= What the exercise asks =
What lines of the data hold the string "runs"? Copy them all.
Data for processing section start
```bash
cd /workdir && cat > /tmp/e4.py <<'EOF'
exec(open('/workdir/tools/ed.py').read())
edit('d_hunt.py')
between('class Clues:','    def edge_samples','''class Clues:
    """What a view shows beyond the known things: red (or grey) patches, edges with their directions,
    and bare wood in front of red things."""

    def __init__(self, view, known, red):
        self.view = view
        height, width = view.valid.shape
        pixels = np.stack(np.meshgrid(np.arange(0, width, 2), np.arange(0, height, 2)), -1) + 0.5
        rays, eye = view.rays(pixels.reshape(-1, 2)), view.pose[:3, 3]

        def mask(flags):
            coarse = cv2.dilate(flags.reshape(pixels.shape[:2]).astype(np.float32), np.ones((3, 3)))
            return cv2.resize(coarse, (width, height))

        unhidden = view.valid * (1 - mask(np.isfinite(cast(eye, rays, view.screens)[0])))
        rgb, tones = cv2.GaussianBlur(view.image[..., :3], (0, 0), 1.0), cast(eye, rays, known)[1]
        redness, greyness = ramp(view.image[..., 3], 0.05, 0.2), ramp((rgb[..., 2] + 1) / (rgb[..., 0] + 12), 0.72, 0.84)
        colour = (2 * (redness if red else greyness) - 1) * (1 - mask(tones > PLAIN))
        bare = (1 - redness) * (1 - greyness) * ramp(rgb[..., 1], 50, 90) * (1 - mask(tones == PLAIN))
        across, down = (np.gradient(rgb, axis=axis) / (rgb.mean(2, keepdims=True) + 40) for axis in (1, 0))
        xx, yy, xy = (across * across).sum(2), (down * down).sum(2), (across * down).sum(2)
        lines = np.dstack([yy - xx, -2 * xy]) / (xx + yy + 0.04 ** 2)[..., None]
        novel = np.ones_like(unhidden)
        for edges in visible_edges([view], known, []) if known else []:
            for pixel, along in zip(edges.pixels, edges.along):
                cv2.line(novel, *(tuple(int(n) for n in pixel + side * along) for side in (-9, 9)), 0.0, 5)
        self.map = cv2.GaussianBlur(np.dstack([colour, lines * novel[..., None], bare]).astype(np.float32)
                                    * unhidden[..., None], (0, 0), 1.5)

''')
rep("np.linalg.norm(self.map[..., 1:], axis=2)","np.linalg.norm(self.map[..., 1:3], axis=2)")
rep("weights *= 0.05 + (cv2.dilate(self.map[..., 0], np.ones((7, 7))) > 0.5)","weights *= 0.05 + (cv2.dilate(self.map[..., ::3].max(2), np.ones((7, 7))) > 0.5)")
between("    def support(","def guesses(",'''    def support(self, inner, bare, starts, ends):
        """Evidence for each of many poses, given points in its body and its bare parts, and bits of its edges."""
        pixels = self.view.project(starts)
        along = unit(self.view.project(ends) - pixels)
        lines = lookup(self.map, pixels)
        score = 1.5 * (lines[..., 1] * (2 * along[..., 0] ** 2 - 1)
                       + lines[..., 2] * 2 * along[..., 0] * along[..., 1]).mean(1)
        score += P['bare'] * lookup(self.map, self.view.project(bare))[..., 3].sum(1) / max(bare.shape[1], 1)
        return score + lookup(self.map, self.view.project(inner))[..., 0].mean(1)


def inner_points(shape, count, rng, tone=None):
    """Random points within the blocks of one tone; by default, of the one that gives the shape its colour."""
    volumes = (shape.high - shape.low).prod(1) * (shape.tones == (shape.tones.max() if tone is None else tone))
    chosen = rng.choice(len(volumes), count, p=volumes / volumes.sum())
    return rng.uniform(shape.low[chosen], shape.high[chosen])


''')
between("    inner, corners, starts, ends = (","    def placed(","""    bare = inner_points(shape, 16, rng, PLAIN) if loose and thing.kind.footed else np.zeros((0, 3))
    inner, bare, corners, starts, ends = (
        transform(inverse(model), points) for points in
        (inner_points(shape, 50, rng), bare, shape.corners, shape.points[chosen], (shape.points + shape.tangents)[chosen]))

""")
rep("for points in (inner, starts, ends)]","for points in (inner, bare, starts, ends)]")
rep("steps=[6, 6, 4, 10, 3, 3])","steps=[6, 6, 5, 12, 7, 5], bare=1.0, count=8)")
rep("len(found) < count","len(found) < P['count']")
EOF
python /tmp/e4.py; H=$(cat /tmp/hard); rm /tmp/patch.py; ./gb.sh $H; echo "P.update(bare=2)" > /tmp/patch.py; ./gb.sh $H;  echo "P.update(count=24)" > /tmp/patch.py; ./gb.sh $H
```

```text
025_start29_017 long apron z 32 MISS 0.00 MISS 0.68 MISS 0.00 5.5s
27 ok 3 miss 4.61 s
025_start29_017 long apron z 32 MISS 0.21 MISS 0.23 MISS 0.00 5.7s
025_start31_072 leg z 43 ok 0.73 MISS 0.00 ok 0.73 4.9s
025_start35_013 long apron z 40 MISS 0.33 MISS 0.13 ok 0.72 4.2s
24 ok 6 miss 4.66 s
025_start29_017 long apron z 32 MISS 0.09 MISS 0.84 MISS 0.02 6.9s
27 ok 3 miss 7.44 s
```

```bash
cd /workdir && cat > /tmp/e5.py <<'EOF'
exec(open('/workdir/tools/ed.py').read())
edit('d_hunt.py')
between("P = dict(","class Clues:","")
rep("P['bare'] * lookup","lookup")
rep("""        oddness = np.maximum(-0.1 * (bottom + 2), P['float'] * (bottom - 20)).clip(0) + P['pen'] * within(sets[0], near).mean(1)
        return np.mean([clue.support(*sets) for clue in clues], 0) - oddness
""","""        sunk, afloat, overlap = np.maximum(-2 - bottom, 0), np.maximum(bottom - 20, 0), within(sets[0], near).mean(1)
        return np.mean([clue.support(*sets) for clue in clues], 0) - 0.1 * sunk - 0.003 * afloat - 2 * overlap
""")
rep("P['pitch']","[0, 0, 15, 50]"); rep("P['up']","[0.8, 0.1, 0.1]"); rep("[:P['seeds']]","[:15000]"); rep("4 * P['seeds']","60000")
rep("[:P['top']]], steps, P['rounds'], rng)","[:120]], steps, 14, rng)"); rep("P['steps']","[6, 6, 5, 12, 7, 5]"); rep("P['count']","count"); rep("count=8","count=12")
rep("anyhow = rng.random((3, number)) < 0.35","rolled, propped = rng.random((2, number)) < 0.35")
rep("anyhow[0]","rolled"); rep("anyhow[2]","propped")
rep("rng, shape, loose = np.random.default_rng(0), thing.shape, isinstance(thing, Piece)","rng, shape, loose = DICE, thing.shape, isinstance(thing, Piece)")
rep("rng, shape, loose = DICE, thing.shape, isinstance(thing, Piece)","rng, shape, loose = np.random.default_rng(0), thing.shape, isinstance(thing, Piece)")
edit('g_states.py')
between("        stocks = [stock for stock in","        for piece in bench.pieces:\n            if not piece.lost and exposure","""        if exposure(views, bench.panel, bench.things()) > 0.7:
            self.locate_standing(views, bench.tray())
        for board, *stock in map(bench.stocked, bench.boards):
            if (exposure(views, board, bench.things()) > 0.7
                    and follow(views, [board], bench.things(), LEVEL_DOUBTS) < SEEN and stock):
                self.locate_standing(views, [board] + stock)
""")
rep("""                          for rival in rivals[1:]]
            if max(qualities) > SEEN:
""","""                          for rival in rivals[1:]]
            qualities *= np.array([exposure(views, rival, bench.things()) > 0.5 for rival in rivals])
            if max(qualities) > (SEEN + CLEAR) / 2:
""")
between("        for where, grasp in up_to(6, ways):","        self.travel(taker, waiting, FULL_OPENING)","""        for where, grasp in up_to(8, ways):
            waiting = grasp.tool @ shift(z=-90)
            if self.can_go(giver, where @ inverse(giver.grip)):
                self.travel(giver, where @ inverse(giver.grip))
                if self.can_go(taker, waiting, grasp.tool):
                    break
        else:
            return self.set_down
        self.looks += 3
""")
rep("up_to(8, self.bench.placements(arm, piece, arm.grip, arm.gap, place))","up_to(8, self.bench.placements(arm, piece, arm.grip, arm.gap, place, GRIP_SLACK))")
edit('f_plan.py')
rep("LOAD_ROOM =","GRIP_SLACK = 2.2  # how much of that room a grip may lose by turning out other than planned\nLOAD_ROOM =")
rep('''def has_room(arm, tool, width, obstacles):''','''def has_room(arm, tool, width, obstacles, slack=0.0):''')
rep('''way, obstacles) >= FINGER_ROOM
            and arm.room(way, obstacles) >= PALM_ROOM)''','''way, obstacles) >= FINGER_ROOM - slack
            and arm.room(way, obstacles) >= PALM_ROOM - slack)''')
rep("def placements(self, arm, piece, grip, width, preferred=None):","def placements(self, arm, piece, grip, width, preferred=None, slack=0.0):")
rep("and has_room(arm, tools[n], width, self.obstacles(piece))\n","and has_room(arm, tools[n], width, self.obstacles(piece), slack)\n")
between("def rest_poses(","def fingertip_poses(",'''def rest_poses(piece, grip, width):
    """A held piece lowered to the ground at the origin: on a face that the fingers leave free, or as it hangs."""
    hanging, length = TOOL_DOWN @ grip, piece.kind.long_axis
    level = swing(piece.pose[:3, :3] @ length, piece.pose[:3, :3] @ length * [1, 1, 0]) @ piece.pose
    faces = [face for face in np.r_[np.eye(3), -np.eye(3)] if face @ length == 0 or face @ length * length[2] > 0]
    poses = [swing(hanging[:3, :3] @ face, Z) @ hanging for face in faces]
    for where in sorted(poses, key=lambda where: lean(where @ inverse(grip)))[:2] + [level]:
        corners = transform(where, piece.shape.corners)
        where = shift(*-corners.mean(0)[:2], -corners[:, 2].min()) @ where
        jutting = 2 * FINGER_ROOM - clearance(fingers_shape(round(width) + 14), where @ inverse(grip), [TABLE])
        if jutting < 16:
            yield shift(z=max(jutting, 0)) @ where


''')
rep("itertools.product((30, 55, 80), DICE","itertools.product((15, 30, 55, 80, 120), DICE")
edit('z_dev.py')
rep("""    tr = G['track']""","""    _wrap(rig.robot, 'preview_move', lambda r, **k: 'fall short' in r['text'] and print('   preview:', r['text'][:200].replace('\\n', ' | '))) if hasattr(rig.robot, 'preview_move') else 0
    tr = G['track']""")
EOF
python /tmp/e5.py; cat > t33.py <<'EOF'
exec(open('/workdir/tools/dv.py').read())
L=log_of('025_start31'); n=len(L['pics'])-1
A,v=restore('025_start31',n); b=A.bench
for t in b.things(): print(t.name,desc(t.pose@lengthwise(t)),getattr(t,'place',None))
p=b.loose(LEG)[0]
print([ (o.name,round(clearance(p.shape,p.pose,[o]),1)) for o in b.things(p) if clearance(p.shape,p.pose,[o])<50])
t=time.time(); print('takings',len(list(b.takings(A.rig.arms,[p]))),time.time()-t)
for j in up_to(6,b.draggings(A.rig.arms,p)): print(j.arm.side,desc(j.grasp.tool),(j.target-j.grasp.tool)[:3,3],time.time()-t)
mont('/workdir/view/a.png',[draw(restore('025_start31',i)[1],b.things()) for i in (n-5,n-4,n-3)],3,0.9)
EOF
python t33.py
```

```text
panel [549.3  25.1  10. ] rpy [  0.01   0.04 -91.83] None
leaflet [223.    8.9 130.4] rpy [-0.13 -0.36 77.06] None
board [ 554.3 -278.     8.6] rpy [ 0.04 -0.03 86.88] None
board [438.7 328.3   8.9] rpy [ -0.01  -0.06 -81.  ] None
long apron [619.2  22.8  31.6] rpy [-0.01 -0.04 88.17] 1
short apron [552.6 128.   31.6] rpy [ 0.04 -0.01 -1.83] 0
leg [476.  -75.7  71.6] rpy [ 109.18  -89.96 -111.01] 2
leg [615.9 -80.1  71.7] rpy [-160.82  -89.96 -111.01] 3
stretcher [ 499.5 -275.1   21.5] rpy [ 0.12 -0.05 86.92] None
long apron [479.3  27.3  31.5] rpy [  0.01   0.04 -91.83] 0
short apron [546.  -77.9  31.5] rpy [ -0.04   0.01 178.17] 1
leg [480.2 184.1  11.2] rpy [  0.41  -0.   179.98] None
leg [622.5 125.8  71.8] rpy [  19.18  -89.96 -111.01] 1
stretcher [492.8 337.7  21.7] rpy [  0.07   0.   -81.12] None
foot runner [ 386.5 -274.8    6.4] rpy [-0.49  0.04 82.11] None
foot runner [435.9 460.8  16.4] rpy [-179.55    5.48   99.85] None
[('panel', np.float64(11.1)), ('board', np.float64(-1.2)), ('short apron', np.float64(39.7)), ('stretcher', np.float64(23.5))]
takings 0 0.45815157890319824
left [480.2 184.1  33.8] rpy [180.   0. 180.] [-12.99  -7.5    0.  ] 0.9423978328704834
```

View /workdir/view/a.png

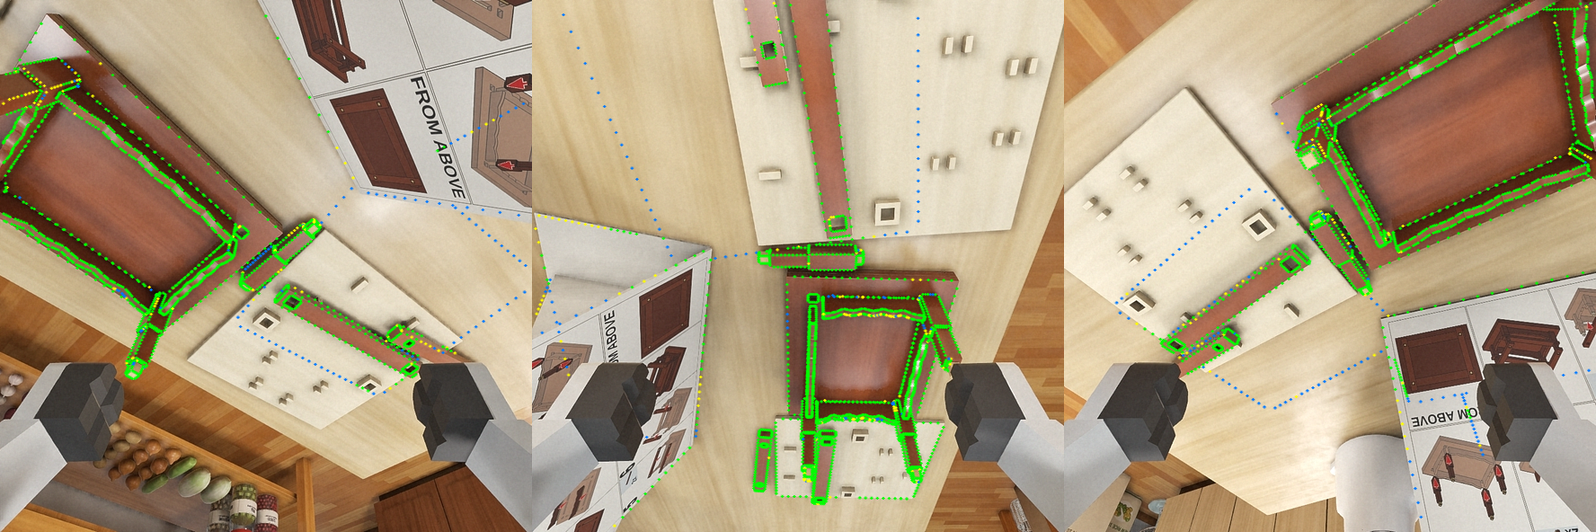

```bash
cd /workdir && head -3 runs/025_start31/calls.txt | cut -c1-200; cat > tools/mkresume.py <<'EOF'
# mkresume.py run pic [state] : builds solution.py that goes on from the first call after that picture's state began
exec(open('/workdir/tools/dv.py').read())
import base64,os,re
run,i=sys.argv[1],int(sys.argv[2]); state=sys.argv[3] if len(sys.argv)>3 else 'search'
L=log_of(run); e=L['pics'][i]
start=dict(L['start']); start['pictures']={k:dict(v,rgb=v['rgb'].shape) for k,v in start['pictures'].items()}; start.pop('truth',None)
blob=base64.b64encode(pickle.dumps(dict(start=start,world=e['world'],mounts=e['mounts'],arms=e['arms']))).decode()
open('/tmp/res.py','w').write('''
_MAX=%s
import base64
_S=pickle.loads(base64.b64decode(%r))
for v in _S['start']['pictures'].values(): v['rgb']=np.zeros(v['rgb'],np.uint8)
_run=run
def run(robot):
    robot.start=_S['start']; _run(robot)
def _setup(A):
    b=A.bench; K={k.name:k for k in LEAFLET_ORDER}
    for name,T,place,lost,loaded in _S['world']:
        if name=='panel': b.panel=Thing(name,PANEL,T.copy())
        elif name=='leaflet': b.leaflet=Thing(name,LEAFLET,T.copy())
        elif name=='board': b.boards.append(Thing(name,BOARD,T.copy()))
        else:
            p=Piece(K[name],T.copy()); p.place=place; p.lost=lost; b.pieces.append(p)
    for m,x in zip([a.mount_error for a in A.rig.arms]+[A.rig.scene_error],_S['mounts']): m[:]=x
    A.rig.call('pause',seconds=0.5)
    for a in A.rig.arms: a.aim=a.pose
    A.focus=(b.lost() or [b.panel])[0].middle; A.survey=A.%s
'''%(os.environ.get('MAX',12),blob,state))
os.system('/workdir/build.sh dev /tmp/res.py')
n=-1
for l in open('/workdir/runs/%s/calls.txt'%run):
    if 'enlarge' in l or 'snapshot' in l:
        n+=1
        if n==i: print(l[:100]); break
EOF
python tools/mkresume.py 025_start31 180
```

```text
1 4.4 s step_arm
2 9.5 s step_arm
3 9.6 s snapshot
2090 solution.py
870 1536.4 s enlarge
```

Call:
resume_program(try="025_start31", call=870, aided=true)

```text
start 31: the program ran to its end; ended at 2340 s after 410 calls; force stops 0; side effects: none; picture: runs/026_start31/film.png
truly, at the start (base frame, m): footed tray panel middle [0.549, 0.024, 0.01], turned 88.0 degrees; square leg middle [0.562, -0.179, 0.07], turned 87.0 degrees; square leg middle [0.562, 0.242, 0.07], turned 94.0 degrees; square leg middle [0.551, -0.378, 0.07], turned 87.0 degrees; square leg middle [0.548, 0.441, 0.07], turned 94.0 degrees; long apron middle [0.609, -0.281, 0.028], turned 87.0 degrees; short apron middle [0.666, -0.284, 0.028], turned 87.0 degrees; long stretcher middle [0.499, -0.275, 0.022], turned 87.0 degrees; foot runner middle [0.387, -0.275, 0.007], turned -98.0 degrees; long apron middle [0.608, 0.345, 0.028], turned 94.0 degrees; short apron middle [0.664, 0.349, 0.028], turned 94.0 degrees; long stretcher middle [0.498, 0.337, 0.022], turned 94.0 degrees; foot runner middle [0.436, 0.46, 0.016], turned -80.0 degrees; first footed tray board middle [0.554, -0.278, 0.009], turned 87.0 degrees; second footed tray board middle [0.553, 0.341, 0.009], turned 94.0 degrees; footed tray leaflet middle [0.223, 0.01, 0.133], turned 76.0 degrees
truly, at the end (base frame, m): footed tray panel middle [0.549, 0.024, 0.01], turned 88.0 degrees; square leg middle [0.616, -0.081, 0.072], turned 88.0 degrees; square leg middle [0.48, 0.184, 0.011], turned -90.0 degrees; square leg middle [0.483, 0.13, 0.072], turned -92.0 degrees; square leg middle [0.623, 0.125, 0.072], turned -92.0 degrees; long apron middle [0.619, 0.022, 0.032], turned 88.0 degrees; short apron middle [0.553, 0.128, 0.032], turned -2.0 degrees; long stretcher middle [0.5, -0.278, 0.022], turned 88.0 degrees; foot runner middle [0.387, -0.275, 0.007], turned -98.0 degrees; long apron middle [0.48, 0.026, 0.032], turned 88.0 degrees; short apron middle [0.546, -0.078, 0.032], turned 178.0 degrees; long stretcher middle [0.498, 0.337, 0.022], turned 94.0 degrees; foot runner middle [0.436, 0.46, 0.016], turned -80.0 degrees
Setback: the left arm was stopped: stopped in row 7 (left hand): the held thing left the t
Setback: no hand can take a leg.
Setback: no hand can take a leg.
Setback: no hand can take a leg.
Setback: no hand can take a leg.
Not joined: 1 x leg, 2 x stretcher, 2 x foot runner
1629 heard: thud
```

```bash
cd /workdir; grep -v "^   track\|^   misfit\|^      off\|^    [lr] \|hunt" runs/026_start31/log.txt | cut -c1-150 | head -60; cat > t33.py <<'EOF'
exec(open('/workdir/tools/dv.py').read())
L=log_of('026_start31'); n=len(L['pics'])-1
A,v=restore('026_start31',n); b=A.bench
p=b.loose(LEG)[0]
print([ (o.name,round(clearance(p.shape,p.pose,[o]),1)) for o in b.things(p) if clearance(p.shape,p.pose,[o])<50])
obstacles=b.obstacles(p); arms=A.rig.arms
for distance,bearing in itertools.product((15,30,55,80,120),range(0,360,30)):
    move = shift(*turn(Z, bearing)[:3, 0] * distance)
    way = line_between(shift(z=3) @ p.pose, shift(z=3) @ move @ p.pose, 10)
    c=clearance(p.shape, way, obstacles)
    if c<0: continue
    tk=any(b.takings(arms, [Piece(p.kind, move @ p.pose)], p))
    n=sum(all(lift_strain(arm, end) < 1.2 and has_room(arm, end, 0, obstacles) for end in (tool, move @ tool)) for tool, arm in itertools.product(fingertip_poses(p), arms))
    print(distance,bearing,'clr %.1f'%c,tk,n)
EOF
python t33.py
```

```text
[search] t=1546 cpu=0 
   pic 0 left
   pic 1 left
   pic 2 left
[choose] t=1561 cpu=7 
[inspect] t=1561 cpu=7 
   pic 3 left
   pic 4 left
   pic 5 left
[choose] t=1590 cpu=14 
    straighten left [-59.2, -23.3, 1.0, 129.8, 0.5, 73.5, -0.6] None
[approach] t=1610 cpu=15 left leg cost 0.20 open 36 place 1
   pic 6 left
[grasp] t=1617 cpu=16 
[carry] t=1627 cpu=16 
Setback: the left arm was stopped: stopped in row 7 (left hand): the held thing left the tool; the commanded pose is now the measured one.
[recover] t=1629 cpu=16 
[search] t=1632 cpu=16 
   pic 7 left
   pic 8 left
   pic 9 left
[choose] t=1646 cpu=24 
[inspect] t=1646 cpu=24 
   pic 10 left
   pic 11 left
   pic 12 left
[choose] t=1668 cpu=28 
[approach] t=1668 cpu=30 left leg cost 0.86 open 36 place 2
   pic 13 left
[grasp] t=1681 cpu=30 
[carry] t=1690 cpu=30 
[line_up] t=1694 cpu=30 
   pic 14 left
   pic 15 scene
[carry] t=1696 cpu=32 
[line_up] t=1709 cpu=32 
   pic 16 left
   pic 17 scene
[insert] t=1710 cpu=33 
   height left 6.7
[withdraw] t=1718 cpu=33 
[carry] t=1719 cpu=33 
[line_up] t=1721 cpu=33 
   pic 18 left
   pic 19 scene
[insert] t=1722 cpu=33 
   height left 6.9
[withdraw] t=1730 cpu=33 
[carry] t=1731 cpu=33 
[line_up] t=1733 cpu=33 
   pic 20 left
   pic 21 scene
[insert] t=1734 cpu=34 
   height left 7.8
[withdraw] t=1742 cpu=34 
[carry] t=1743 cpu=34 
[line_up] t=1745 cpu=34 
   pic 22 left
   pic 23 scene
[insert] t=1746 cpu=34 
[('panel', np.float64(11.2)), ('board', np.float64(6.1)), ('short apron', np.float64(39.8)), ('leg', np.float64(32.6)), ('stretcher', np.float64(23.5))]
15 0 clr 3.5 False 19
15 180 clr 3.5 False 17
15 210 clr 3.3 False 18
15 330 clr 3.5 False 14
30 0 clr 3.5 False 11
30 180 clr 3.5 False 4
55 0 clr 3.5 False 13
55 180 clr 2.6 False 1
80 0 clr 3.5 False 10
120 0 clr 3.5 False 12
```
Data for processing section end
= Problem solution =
cd /workdir && head -3 runs/025_start31/calls.txt | cut -c1-200; cat > tools/mkresume.py <<'EOF'
for l in open('/workdir/runs/%s/calls.txt'%run):
start 31: the program ran to its end; ended at 2340 s after 410 calls; force stops 0; side effects: none; picture: runs/026_start31/film.png
cd /workdir; grep -v "^   track\|^   misfit\|^      off\|^    [lr] \|hunt" runs/026_start31/log.txt | cut -c1-150 | head -60; cat > t33.py <<'EOF'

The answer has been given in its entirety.